Тут я не нашла ответа более содержательного, нежели мое нелогичное чувство. Муравьи дают нам образец государственного устройства, способного существовать в течение ста тридцати пяти миллионов лет или даже дольше. Но кому хочется жить так, как муравьи? А кому хочется погибнуть? Я-то решилась на гибель, и по утверждению Франца, это очень на меня похоже. Вечно я должна на что-то решаться. Никто от меня не требует, чтобы я жила, как муравьи, но я со всей страстью отказываюсь так жить, пусть даже ценой своей гибели.
* * *
С того дня, когда я подкараулила жену Франца у ее квартиры, когда вечером я обнимала Франца подобно обезьяне, я видела его только в музее, куда он приходил по делам, причем не чаще одного раза в неделю, поскольку необходимое организационное переустройство как в смысле кадрового состава, так в смысле управления было почти завершено. Назначили нового директора, уволили нескольких сотрудников. Не знаю, почему не уволили меня, но это так. То ли я выполняла свою работу на совесть, как и двадцать лет назад, то ли в суматохе преобразований никто не заметил, что я ее не выполняю. Во всех поворотах и переворотах вокруг я принимала участие лишь в той мере, в какой они связывали меня с Францем или отдаляли от него.
Теперь, когда его жена обо мне все узнала, он на неопределенный срок должен отказаться от визитов ко мне — вот так он сказал. Мы сидели в саду итальянского ресторана в районе Моабит, где Франц не боялся встретить знакомых. Впервые за долгое время я вспомнила своего мужа, который сейчас в Помпеях или на Гималаях, а может, и в Берлине, но только не у меня. Порывом ветра на наш столик принесло цветочек липы, хотя пора цветенья давным-давно прошла. По-моему, я заплакала и спросила Франца, что же теперь будет, а он промолчал. Только тот миг, когда Франц провел кончиками пальцев по моей щеке, я помню прекрасно. Сквозь листву липы солнечные лучики пробивались к его лицу и разжижали серо-голубой цвет его глаз.
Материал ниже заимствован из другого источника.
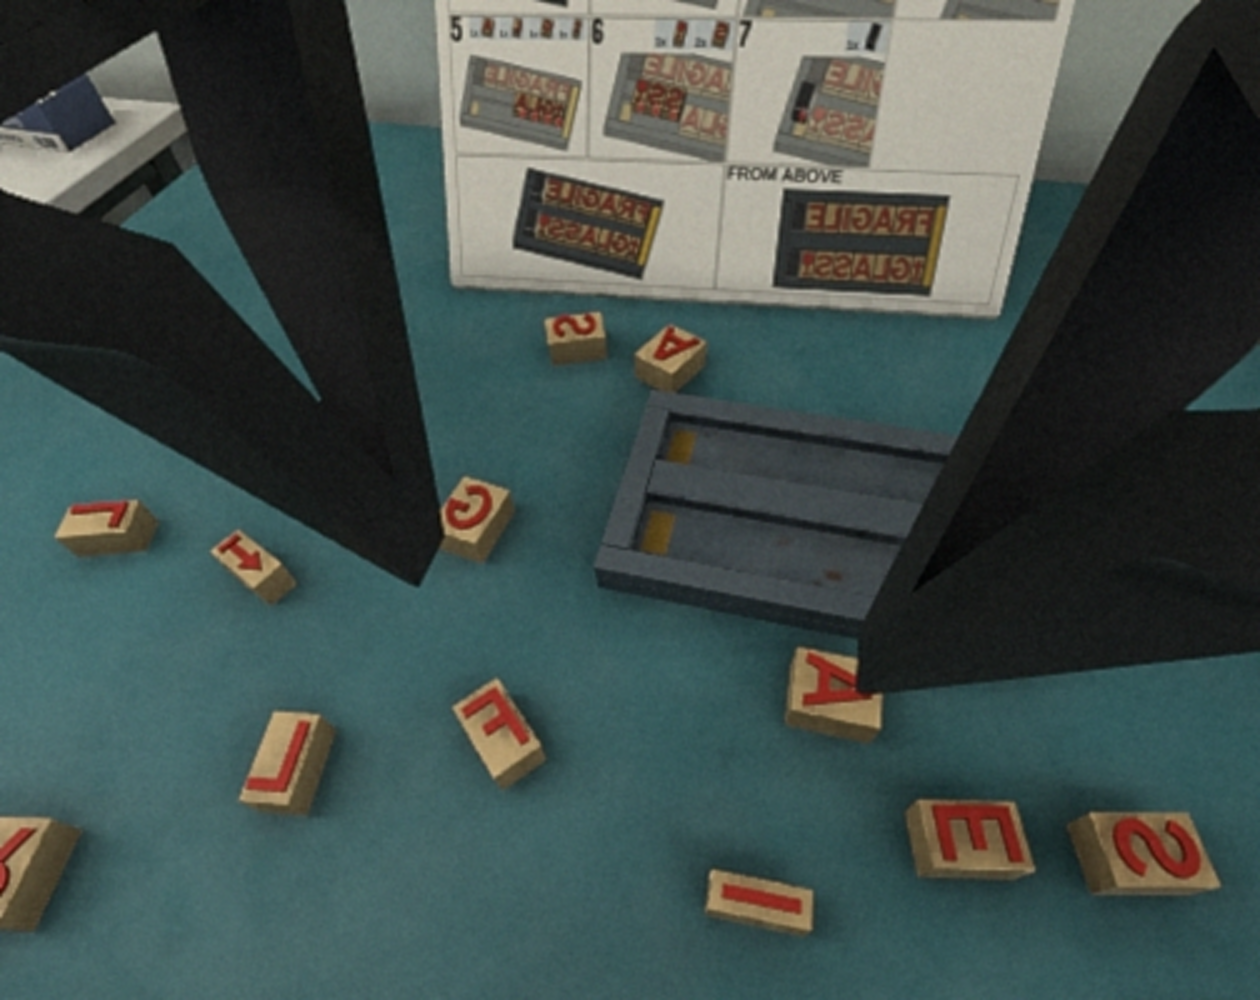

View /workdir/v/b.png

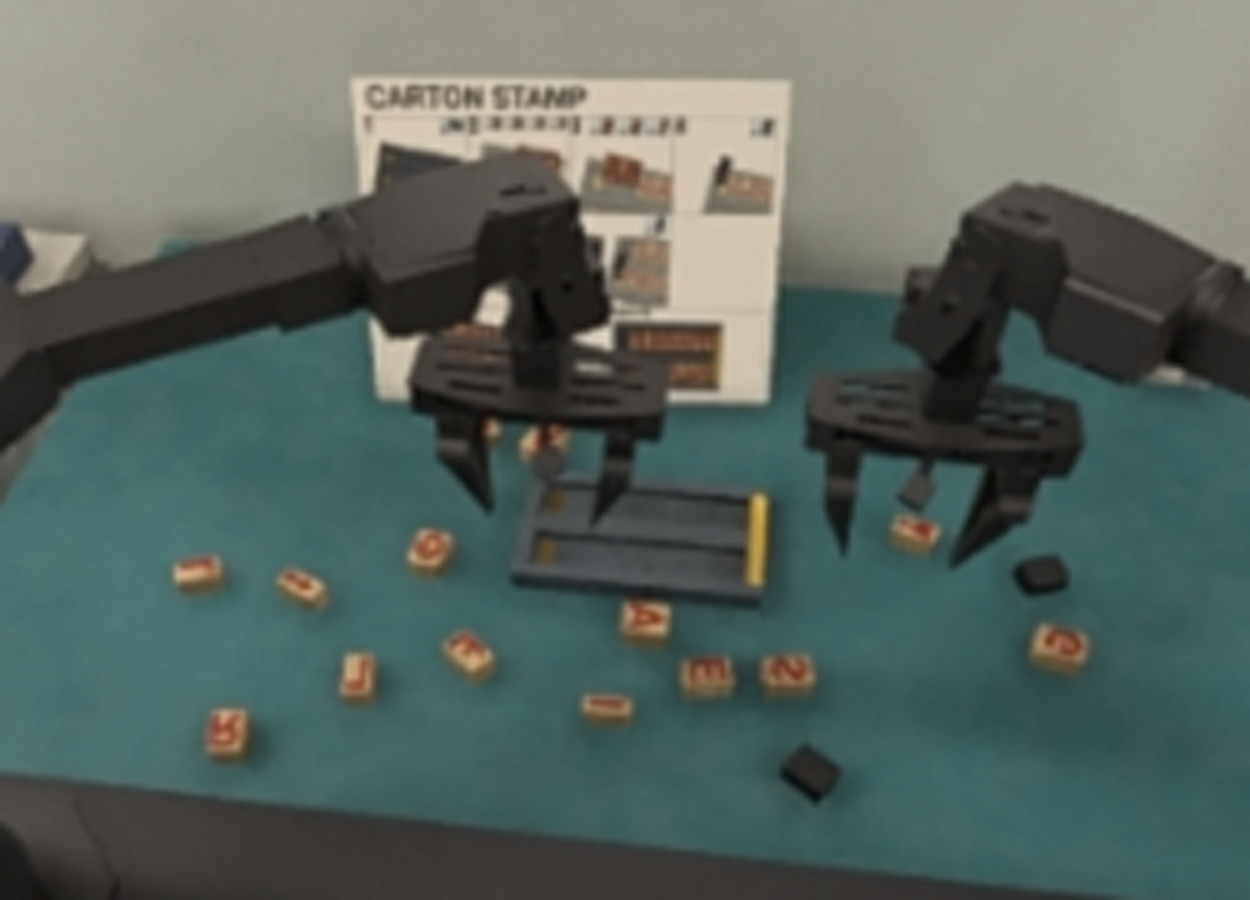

Между той минутой и утром, когда все подходы к музею оказались перекрыты, прошло какое-то время, дни и недели, о которых я помню только то, что их пережила. Воспоминания теряют опору, туман клубится над пучиной усталости, и теперь тоже. Брахиозавр стал мне чужим. Он перешел на их сторону — Франца и его жены. Как цербер скалил он на меня зубы. Не было больше ничего заговорщицкого в его улыбке с высоты. Позже, когда Франц окончательно меня покинул, я с брахиозавром помирилась. Он опять принадлежал мне.